Discovering that your high blood pressure might stem from something like secondary hypertension subclinical aldosteronism can feel overwhelming—but it’s actually hopeful news. Unlike many forms of hypertension, this one has targeted treatments: mineralocorticoid receptor antagonists (like spironolactone or eplerenone) often lower BP significantly and reverse early heart changes. In some cases, surgery (adrenalectomy) may be curative.

If you're unsure, talking to your doctor is always a good idea.

FAQ

#### What are the early signs of secondary hypertension subclinical aldosteronism?

Early signs often lack drama: subtle fatigue, mild swelling in the ankles, gradually worsening blood pressure control despite medications, or findings like early diastolic dysfunction on echo—even with normal potassium. A rising BP after potassium supplementation or an elevated upright aldosterone-to-renin ratio are key functional clues.

#### How common is secondary hypertension subclinical aldosteronism in adults over 60?

It’s more common than many realize—studies estimate 5–10% of adults aged 55–64 with resistant hypertension have subclinical PA. Prevalence rises slightly with age, though diagnosis rates remain low due to under-screening.

#### Can secondary hypertension subclinical aldosteronism occur with normal kidney function?

Yes—absolutely. Many patients have normal serum creatinine and eGFR early on. Aldosterone’s damage begins at the tissue level (blood vessels, heart, kidney tubules) before lab markers shift. Microalbuminuria or subtle changes in urinary sodium excretion may appear first.

#### Does stress cause secondary hypertension subclinical aldosteronism?

No—stress doesn’t cause it, but it can worsen it. Chronic stress activates the sympathetic nervous system and RAAS, potentially amplifying aldosterone’s effects and making BP harder to control. Managing stress supports treatment but doesn’t replace the need for proper diagnosis.
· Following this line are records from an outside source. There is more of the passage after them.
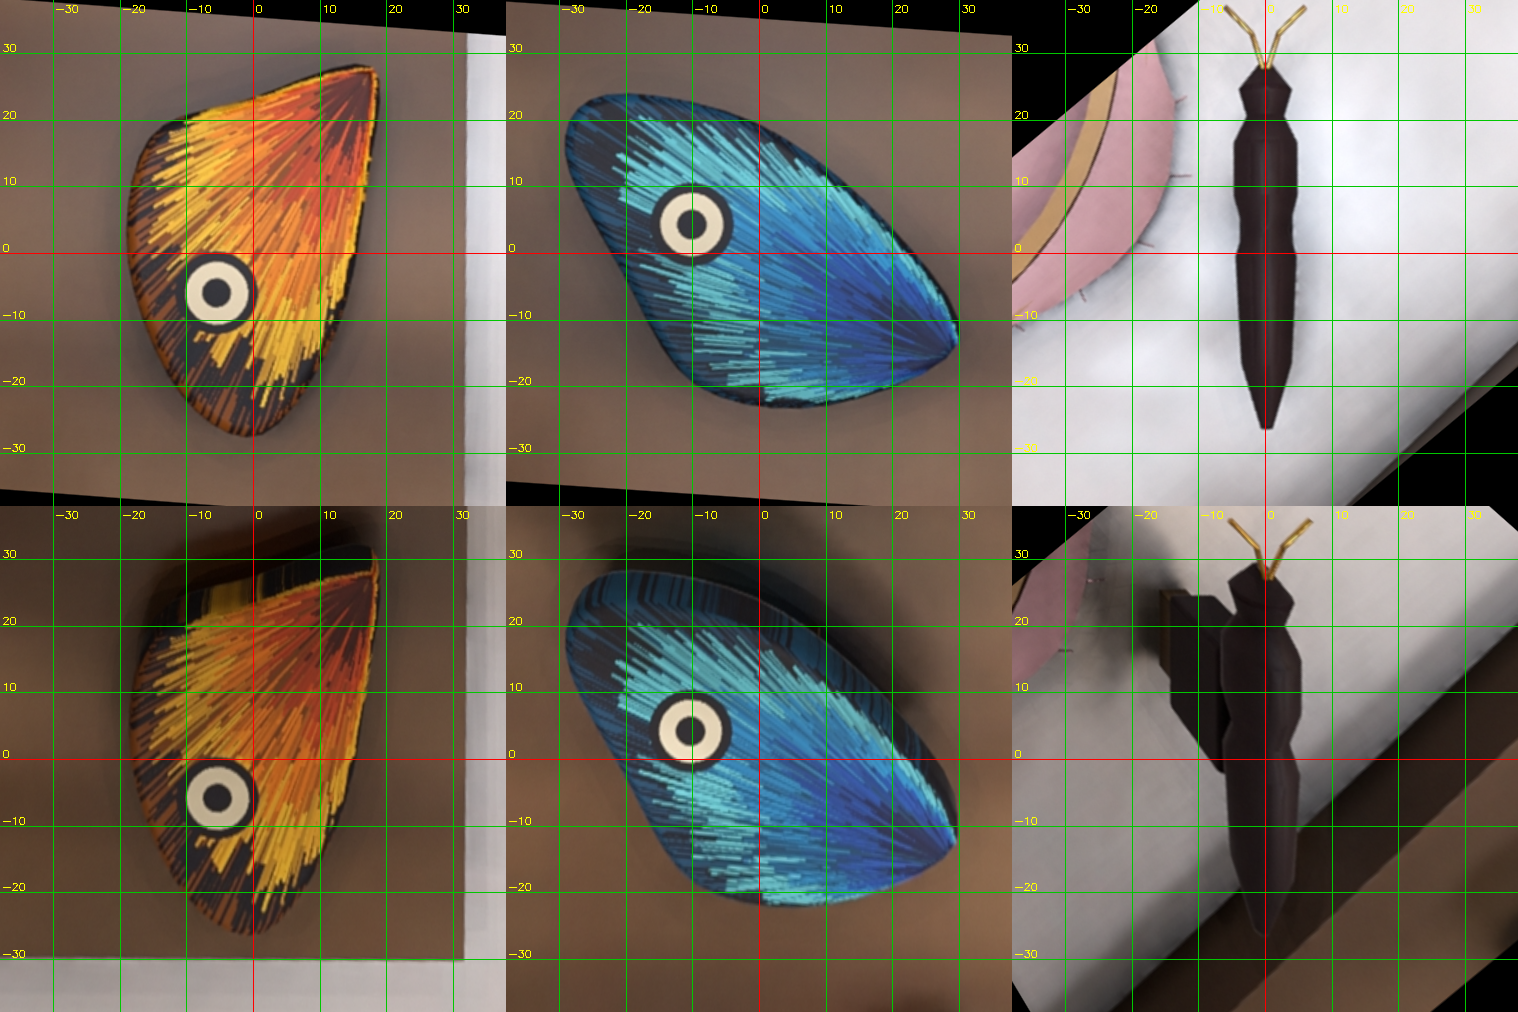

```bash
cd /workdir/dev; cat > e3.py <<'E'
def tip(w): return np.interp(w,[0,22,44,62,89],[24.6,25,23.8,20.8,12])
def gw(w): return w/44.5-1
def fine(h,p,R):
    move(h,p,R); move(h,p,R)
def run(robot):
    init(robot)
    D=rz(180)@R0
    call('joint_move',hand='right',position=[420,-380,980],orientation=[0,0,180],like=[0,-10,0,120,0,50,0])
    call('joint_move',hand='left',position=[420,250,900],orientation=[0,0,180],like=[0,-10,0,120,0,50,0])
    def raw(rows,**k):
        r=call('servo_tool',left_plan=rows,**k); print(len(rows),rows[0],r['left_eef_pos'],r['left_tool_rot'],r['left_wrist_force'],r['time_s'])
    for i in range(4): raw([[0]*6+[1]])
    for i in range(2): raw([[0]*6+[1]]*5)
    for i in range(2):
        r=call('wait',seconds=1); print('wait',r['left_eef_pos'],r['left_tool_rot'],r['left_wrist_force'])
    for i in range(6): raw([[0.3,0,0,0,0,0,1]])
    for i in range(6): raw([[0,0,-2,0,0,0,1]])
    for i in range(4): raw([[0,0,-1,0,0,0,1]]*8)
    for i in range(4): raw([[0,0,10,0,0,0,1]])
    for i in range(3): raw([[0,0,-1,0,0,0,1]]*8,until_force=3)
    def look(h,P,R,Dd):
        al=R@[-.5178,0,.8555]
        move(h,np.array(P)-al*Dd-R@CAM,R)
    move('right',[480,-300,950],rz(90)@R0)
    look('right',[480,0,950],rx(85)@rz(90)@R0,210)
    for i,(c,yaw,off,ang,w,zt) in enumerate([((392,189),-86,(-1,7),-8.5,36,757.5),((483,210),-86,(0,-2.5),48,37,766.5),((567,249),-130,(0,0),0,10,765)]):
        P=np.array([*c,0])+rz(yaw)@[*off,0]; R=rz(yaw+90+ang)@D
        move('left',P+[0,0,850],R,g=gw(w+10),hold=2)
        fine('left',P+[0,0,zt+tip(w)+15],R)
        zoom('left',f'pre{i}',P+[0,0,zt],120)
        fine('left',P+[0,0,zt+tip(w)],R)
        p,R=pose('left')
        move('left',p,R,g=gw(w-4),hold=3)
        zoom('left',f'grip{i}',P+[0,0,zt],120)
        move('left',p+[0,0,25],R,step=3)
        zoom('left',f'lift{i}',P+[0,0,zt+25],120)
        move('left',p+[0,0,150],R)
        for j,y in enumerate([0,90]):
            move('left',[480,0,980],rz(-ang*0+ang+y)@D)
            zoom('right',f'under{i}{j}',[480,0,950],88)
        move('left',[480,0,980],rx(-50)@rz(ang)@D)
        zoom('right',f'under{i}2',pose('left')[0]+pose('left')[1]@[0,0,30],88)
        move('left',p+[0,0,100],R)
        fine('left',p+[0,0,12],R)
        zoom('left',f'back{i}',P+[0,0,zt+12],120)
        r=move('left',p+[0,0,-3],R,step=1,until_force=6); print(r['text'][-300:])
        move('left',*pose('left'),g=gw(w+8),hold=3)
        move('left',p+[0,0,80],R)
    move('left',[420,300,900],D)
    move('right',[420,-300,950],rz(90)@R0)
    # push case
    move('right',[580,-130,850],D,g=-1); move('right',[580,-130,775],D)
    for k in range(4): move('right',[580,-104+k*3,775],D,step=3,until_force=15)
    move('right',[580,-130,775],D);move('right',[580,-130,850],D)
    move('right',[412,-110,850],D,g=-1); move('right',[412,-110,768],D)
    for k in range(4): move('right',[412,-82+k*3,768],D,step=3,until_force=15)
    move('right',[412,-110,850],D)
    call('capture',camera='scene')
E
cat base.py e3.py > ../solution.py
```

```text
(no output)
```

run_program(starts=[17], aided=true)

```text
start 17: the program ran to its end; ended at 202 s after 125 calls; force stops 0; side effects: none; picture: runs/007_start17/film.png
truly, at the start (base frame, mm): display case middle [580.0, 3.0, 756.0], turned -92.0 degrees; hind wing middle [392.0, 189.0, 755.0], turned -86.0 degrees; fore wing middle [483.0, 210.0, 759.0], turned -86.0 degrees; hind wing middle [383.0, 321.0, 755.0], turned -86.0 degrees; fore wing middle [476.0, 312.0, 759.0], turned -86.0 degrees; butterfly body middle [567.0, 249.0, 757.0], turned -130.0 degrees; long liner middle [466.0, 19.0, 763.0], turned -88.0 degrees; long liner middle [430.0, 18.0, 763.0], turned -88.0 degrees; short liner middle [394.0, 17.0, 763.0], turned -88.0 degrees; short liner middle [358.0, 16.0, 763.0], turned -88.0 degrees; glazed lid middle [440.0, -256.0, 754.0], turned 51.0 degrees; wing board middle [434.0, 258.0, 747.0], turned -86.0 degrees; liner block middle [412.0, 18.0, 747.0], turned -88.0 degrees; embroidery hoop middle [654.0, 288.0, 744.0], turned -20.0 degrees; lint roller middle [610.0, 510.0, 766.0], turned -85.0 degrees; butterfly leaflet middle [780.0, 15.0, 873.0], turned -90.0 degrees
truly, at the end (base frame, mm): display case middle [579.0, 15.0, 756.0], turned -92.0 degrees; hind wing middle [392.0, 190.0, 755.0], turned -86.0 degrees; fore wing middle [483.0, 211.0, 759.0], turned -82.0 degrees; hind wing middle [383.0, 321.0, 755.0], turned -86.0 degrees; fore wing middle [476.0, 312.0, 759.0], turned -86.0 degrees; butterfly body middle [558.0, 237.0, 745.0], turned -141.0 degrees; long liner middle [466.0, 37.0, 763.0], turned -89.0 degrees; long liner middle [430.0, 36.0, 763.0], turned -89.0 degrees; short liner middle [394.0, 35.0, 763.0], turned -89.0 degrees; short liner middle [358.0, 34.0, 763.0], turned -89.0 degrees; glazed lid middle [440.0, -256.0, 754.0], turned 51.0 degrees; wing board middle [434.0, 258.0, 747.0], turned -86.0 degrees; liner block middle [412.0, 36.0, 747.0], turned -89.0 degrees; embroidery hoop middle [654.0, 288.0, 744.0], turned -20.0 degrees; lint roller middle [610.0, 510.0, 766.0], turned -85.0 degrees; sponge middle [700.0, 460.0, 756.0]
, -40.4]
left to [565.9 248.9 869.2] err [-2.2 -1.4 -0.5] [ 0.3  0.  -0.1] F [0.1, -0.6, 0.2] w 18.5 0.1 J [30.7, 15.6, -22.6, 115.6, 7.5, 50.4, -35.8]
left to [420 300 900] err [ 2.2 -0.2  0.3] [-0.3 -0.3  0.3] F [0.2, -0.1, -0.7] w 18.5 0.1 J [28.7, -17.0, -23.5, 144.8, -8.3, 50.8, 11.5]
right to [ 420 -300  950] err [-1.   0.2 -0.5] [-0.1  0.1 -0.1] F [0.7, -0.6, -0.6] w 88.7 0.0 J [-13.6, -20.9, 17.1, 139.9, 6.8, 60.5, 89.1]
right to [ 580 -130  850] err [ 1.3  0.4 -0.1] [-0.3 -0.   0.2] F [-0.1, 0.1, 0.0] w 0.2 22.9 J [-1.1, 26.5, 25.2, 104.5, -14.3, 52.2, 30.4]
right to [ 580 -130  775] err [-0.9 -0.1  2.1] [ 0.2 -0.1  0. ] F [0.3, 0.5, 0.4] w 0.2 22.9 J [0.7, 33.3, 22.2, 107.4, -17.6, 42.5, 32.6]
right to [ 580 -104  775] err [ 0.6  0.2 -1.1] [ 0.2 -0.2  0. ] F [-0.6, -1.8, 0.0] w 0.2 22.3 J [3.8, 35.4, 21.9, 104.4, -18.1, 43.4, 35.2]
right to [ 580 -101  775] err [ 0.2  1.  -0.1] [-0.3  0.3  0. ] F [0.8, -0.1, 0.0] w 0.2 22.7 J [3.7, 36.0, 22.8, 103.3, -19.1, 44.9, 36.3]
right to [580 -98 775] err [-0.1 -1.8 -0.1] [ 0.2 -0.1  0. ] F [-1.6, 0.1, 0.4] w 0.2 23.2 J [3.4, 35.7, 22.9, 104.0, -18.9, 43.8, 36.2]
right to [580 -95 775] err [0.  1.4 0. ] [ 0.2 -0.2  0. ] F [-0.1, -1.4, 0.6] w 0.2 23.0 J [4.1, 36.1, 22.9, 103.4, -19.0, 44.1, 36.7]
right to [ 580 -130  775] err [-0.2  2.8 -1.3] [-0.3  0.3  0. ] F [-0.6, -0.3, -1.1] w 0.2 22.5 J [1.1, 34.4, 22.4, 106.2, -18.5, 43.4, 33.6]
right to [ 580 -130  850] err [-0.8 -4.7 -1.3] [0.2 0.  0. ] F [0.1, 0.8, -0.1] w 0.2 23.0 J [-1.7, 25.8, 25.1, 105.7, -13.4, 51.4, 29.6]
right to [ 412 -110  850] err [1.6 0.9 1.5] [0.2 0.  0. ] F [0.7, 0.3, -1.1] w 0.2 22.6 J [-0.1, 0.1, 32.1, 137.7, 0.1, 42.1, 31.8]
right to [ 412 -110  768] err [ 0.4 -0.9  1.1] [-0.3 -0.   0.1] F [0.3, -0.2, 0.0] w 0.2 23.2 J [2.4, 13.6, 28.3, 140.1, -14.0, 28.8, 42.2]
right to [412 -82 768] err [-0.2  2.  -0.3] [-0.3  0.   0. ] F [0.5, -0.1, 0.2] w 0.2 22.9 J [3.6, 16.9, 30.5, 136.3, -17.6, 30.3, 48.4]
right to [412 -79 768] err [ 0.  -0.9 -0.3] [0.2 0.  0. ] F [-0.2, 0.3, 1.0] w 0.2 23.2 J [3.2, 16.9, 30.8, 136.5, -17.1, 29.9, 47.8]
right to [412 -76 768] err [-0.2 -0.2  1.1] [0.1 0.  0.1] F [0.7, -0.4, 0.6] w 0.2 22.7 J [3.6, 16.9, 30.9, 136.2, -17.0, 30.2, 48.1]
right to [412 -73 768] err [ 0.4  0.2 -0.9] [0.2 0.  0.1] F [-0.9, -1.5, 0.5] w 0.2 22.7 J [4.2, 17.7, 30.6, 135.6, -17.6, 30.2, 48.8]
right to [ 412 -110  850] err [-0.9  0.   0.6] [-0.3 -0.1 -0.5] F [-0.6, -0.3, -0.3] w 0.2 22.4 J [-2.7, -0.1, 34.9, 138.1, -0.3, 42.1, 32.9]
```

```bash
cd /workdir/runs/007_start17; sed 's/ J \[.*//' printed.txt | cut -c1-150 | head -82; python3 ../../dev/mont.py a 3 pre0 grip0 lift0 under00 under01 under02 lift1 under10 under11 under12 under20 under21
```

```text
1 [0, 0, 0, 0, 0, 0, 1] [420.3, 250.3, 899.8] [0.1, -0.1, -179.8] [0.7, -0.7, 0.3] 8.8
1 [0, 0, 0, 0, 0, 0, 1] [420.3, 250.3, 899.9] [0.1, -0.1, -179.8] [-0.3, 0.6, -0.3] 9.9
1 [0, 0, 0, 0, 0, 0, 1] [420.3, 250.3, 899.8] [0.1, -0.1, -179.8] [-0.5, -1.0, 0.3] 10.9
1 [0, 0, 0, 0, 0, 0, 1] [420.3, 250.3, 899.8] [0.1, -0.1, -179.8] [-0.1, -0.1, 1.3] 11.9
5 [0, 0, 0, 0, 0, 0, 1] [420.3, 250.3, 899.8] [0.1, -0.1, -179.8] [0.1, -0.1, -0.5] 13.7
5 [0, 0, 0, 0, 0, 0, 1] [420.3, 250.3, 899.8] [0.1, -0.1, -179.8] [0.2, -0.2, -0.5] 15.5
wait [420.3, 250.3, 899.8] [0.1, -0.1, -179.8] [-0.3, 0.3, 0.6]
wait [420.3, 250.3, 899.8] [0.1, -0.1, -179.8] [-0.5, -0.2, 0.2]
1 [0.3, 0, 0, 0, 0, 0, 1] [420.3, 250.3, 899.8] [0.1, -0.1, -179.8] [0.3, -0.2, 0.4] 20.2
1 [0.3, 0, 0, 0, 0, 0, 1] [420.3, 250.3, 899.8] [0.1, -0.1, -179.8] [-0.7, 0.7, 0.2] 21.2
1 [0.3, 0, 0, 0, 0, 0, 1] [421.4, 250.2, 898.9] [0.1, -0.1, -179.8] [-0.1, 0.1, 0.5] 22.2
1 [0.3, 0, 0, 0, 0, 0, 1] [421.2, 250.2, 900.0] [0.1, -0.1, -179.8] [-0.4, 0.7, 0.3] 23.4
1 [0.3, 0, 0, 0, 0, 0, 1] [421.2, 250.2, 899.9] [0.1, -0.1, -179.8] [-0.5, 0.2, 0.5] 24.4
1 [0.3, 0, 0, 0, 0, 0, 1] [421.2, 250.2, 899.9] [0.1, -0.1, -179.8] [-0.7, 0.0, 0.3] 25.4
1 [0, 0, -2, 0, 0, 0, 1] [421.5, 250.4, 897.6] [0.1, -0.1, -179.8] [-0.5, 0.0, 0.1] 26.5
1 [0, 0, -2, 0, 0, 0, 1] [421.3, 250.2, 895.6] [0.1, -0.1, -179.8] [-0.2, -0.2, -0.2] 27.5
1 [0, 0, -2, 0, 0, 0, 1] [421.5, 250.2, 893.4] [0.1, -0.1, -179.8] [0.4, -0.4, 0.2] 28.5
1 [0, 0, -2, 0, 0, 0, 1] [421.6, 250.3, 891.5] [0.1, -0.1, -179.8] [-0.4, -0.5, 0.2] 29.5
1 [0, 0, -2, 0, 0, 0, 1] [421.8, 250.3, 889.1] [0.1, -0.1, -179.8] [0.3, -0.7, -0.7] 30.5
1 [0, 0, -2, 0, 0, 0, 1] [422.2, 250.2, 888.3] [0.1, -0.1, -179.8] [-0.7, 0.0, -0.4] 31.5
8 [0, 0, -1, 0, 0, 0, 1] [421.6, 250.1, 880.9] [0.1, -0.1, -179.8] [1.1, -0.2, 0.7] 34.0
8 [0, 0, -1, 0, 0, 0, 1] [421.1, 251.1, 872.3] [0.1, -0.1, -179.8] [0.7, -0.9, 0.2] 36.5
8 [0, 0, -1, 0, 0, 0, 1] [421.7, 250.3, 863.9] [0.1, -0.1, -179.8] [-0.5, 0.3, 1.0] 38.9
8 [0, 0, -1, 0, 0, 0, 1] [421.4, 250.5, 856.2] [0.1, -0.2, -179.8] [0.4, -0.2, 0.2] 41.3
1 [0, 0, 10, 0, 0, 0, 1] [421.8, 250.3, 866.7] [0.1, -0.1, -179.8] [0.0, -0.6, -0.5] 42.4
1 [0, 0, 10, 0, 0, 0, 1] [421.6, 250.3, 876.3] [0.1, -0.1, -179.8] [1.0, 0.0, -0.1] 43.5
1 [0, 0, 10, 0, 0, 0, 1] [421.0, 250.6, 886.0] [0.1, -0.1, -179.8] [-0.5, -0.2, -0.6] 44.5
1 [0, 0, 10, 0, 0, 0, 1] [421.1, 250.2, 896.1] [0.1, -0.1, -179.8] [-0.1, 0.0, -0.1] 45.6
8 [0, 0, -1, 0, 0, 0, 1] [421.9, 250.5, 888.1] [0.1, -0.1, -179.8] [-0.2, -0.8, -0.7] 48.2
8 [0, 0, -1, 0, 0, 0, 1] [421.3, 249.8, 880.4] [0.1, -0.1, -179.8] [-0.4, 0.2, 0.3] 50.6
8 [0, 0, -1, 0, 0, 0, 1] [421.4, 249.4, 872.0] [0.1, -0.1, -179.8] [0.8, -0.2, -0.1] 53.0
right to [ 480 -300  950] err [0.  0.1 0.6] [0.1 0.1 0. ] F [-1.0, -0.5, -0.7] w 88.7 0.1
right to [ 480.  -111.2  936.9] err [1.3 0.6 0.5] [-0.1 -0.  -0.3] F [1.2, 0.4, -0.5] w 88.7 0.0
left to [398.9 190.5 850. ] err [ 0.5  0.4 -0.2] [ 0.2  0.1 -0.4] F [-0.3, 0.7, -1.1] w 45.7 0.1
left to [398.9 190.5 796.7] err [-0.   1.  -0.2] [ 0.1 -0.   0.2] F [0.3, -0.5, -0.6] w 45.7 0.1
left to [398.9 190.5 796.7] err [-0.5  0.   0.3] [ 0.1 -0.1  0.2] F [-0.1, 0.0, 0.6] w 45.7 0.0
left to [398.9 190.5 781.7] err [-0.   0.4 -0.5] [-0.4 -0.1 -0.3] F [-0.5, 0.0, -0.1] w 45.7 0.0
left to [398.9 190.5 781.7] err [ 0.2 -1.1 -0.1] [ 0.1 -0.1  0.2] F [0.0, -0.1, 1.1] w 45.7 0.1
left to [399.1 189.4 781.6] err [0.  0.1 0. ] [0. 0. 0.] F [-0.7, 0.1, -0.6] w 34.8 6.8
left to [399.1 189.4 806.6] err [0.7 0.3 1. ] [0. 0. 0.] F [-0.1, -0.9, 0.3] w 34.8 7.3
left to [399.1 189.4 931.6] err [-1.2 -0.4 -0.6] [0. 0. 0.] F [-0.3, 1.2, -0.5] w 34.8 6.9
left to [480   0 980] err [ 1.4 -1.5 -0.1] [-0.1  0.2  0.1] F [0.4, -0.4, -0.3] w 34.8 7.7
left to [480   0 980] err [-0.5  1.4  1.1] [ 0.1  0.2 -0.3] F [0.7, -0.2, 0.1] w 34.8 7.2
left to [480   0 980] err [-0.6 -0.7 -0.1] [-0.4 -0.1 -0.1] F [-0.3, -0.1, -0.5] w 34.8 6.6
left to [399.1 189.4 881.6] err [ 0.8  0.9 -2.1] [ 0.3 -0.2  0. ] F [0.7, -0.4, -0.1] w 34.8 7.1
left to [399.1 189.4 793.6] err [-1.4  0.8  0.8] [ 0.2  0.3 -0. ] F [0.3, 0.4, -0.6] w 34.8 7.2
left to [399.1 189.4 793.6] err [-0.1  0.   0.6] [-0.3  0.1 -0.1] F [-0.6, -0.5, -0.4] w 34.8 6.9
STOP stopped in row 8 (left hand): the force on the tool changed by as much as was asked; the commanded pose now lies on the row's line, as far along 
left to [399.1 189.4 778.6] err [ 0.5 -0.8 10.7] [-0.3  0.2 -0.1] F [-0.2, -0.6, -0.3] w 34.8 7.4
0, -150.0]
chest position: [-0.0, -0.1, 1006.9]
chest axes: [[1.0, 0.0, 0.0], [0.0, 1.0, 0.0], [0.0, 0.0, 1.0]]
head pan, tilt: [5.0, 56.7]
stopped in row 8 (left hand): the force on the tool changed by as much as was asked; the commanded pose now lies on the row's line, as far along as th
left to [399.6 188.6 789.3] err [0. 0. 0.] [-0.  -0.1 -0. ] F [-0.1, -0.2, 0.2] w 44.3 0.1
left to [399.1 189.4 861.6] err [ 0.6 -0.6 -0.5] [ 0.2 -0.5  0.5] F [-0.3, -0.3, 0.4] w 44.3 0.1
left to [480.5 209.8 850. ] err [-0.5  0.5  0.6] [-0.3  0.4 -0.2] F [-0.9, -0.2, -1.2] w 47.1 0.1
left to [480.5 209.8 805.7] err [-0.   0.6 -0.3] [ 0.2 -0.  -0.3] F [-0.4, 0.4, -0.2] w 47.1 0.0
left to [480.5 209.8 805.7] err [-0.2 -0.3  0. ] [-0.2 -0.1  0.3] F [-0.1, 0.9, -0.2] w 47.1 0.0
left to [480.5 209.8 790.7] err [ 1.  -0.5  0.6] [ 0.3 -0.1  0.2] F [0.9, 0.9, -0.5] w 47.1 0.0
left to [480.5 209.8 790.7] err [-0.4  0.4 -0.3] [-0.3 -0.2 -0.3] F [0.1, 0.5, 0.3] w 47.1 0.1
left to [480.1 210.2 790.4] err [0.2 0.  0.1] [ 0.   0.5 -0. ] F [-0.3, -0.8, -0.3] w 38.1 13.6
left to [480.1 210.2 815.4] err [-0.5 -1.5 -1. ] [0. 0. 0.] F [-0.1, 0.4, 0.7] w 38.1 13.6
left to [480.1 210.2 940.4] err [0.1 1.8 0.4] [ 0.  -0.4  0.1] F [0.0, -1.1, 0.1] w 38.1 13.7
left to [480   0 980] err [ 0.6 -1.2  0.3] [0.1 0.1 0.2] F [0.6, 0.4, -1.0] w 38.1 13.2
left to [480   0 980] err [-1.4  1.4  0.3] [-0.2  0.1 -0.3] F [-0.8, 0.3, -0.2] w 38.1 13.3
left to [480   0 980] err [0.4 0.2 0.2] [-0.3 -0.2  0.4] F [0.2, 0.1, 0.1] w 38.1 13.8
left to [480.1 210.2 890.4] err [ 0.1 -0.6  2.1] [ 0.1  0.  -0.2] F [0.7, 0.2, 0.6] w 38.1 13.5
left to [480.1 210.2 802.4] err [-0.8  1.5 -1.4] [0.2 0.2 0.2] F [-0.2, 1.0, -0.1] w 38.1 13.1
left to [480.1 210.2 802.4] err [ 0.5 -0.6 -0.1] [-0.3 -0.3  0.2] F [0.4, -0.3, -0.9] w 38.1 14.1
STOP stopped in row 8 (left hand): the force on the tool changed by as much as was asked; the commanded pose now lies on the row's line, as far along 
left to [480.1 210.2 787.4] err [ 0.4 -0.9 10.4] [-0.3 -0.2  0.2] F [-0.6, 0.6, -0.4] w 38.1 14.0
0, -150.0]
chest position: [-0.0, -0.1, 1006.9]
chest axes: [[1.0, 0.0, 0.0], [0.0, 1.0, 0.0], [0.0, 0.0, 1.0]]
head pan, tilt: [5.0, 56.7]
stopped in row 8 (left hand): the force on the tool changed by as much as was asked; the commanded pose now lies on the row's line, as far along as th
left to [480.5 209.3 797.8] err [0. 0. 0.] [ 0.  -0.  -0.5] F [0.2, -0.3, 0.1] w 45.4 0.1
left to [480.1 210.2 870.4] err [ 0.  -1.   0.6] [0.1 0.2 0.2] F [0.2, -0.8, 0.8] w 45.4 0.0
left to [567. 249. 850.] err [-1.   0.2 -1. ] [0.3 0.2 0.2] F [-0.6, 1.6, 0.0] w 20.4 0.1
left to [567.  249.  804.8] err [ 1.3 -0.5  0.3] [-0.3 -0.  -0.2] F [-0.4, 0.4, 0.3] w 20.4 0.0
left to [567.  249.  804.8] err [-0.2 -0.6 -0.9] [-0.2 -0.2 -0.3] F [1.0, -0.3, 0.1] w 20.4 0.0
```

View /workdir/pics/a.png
#### Is an adrenal CT scan enough to rule out secondary hypertension subclinical aldosteronism?

Not quite. A normal CT scan rules out large adrenal tumors—but subclinical PA often stems from bilateral adrenal hyperplasia (BAH), which appears normal on imaging. Functional testing (like ARR + confirmatory tests) is essential. Imaging alone misses up to 60% of cases.